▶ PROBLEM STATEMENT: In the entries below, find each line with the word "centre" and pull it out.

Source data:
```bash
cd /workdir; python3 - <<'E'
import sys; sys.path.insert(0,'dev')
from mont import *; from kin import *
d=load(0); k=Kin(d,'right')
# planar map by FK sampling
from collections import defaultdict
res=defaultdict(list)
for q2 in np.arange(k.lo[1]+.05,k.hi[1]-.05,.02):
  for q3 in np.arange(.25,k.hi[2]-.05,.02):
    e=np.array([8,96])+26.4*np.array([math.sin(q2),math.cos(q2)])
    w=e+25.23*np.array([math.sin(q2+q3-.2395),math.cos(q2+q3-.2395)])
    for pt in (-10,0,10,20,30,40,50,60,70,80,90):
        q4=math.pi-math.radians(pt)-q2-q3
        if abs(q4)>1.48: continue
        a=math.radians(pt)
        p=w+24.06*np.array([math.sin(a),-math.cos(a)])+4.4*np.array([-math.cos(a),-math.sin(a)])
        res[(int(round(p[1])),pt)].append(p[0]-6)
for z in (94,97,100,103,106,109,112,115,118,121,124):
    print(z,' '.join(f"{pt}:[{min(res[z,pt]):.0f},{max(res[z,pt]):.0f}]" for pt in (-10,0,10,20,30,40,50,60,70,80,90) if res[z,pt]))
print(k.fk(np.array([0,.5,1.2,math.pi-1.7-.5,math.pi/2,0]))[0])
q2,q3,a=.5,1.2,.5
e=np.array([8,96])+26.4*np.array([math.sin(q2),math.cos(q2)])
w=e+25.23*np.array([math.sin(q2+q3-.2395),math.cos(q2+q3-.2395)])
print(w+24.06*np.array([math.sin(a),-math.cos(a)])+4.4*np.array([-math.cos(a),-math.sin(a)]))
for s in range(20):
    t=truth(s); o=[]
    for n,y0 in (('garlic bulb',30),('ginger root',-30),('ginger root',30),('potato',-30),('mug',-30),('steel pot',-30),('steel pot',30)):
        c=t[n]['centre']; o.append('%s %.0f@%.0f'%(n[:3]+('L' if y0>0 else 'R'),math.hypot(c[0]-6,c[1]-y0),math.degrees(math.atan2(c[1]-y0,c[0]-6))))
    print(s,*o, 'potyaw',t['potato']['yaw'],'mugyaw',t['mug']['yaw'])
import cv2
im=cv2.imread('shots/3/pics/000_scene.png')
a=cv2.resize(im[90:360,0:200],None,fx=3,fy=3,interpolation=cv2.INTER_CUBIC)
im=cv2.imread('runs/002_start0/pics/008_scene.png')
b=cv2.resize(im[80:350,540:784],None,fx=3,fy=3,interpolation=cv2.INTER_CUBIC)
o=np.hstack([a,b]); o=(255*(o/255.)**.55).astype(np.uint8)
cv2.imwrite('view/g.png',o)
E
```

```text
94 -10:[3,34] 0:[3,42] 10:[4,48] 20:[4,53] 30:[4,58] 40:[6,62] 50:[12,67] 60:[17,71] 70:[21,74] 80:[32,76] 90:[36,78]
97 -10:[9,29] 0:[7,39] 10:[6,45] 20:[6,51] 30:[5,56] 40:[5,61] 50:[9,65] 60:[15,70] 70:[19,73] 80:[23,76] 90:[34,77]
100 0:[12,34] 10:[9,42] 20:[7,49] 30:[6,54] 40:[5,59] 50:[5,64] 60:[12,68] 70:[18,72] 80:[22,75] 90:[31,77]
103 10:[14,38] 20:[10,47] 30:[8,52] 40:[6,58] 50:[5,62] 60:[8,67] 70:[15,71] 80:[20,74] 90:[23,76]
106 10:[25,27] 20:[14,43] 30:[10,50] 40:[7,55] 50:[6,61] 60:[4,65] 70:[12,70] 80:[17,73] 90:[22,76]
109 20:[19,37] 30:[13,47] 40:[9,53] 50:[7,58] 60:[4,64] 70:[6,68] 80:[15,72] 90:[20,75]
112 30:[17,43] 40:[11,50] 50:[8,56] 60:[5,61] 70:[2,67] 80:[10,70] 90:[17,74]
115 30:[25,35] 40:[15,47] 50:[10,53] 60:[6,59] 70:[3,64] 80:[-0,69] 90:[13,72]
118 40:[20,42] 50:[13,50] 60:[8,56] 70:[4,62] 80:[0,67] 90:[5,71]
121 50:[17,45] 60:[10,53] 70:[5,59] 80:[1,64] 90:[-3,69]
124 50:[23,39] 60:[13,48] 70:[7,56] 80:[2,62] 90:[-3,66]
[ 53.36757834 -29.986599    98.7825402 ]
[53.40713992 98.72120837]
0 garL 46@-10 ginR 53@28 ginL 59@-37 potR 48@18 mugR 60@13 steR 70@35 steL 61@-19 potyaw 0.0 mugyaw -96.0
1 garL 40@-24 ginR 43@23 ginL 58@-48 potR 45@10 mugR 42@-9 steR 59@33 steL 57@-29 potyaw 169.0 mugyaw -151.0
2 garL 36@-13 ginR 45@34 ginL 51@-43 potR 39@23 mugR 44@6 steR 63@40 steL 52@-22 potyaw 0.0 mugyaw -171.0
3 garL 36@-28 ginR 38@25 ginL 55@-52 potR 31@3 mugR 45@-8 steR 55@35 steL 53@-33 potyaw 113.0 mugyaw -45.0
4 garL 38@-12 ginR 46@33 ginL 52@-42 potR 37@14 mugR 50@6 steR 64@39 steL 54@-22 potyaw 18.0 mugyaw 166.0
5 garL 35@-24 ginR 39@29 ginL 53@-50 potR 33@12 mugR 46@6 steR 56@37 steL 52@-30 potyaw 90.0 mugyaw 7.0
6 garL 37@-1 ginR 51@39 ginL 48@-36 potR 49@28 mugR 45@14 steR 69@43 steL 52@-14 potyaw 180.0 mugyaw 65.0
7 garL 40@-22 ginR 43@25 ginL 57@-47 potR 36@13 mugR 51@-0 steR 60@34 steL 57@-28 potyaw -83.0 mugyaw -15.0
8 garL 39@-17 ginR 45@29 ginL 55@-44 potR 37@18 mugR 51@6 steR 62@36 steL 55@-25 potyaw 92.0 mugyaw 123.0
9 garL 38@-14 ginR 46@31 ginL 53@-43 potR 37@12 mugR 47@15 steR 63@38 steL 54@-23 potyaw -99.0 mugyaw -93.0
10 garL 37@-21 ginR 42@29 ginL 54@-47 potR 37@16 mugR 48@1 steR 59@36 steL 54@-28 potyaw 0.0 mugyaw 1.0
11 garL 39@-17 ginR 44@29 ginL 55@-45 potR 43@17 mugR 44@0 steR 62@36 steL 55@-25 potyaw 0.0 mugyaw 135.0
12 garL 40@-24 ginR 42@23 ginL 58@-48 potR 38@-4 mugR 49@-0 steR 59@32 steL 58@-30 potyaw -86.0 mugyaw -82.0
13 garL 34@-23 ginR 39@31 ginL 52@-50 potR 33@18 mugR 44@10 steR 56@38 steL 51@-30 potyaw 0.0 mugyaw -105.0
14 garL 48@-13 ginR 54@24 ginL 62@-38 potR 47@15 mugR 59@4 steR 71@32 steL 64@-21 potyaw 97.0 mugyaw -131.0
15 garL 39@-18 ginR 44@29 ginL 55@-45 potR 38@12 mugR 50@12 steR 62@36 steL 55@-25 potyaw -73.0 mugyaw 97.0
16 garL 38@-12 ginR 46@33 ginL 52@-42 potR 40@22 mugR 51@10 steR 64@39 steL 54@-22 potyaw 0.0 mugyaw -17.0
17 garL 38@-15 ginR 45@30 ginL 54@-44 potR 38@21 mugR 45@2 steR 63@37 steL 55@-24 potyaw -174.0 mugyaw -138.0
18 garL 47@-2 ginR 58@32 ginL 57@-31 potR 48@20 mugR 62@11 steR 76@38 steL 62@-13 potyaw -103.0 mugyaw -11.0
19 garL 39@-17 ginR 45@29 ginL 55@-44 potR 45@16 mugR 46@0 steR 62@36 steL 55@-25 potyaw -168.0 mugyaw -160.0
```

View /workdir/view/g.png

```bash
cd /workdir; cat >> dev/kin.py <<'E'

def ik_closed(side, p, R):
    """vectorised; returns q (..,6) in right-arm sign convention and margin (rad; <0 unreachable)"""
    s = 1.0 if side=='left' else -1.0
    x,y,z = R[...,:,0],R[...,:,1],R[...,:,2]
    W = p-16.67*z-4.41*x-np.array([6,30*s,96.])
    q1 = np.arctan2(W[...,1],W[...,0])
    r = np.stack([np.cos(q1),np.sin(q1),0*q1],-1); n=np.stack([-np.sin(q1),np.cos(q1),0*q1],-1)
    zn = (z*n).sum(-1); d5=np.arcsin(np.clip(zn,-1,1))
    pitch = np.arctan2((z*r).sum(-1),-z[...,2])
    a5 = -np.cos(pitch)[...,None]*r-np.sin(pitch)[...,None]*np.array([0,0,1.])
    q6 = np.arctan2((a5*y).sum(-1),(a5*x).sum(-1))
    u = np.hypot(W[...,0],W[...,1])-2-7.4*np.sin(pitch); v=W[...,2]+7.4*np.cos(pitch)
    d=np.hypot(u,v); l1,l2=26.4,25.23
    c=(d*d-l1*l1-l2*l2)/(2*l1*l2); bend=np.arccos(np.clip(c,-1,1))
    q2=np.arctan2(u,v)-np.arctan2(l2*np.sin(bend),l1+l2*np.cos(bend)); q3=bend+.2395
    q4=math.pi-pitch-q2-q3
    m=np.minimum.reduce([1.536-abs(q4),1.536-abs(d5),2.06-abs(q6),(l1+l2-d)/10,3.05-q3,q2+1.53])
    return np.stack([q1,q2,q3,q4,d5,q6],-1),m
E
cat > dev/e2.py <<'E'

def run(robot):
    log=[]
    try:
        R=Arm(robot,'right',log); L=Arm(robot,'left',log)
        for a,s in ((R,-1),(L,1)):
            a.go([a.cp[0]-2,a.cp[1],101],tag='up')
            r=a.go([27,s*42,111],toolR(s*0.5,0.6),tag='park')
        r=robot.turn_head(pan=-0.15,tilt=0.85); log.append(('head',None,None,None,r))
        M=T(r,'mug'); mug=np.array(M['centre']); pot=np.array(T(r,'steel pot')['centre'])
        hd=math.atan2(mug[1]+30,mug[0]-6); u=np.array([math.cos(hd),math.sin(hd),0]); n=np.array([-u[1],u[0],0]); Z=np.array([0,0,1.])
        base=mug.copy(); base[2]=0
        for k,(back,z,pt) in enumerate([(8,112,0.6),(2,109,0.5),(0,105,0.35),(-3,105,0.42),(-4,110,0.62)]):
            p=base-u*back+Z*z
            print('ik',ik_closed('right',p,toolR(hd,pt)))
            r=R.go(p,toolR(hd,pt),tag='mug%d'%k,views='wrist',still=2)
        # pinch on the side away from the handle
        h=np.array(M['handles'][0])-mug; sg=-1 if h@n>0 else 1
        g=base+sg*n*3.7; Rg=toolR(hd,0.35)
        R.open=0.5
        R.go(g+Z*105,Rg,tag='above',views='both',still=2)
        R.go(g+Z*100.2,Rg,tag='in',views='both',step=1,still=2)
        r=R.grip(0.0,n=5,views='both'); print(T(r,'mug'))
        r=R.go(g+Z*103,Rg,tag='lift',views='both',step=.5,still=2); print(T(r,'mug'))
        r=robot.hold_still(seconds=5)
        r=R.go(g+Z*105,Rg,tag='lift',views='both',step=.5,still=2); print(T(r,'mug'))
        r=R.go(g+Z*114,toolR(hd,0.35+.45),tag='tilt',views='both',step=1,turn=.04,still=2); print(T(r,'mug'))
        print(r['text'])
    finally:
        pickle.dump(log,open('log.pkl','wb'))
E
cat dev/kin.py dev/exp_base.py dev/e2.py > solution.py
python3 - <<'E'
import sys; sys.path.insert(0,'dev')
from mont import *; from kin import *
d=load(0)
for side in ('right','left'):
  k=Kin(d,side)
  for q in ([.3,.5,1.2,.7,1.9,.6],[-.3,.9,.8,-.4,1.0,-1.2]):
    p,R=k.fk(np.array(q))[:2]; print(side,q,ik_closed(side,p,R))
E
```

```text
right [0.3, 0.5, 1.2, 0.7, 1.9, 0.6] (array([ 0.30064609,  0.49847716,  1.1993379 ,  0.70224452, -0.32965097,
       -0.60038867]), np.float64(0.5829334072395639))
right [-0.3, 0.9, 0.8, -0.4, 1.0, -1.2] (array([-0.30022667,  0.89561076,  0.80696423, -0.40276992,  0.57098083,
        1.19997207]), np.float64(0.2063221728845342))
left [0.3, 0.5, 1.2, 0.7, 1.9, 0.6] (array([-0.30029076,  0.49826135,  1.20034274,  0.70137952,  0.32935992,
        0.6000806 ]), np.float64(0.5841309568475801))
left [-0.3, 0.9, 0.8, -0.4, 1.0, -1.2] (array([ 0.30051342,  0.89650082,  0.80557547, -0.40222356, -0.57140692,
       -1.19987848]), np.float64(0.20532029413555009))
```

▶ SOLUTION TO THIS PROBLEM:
        c=t[n]['centre']; o.append('%s %.0f@%.0f'%(n[:3]+('L' if y0>0 else 'R'),math.hypot(c[0]-6,c[1]-y0),math.degrees(math.atan2(c[1]-y0,c[0]-6))))
        M=T(r,'mug'); mug=np.array(M['centre']); pot=np.array(T(r,'steel pot')['centre'])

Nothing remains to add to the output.